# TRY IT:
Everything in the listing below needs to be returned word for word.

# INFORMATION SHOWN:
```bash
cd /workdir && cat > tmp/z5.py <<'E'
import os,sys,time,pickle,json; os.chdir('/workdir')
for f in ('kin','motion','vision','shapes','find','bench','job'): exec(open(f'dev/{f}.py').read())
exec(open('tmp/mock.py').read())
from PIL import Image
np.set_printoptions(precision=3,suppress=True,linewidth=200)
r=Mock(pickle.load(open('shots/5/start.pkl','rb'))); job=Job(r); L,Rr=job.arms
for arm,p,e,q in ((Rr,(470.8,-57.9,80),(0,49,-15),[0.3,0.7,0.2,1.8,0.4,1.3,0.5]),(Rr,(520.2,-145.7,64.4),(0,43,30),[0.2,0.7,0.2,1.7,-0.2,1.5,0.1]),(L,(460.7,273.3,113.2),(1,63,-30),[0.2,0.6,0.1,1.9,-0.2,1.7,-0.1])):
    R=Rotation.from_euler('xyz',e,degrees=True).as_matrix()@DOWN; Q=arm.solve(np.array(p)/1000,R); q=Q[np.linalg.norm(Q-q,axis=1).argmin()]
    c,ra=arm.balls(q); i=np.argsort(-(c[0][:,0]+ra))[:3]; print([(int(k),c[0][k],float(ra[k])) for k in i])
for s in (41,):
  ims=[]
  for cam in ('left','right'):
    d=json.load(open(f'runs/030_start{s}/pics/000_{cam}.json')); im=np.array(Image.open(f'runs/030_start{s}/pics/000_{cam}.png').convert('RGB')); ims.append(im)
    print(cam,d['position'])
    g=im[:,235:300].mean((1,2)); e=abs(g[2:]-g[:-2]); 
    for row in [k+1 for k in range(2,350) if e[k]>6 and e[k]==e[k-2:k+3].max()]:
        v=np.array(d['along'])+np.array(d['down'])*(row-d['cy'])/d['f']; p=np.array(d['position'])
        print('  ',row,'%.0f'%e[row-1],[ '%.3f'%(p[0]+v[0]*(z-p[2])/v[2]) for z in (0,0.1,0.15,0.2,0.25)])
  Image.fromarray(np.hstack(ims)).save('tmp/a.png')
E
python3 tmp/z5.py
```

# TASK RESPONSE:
```bash
cd /workdir && cat > tmp/z5.py <<'E'
import os,sys,time,pickle,json; os.chdir('/workdir')
for f in ('kin','motion','vision','shapes','find','bench','job'): exec(open(f'dev/{f}.py').read())
exec(open('tmp/mock.py').read())
from PIL import Image
np.set_printoptions(precision=3,suppress=True,linewidth=200)
r=Mock(pickle.load(open('shots/5/start.pkl','rb'))); job=Job(r); L,Rr=job.arms
for arm,p,e,q in ((Rr,(470.8,-57.9,80),(0,49,-15),[0.3,0.7,0.2,1.8,0.4,1.3,0.5]),(Rr,(520.2,-145.7,64.4),(0,43,30),[0.2,0.7,0.2,1.7,-0.2,1.5,0.1]),(L,(460.7,273.3,113.2),(1,63,-30),[0.2,0.6,0.1,1.9,-0.2,1.7,-0.1])):
    R=Rotation.from_euler('xyz',e,degrees=True).as_matrix()@DOWN; Q=arm.solve(np.array(p)/1000,R); q=Q[np.linalg.norm(Q-q,axis=1).argmin()]
    c,ra=arm.balls(q); i=np.argsort(-(c[0][:,0]+ra))[:3]; print([(int(k),c[0][k],float(ra[k])) for k in i])
for s in (41,):
  ims=[]
  for cam in ('left','right'):
    d=json.load(open(f'runs/030_start{s}/pics/000_{cam}.json')); im=np.array(Image.open(f'runs/030_start{s}/pics/000_{cam}.png').convert('RGB')); ims.append(im)
    print(cam,d['position'])
    g=im[:,235:300].mean((1,2)); e=abs(g[2:]-g[:-2]); 
    for row in [k+1 for k in range(2,350) if e[k]>6 and e[k]==e[k-2:k+3].max()]:
        v=np.array(d['along'])+np.array(d['down'])*(row-d['cy'])/d['f']; p=np.array(d['position'])
        print('  ',row,'%.0f'%e[row-1],[ '%.3f'%(p[0]+v[0]*(z-p[2])/v[2]) for z in (0,0.1,0.15,0.2,0.25)])
  Image.fromarray(np.hstack(ims)).save('tmp/a.png')
E
python3 tmp/z5.py
```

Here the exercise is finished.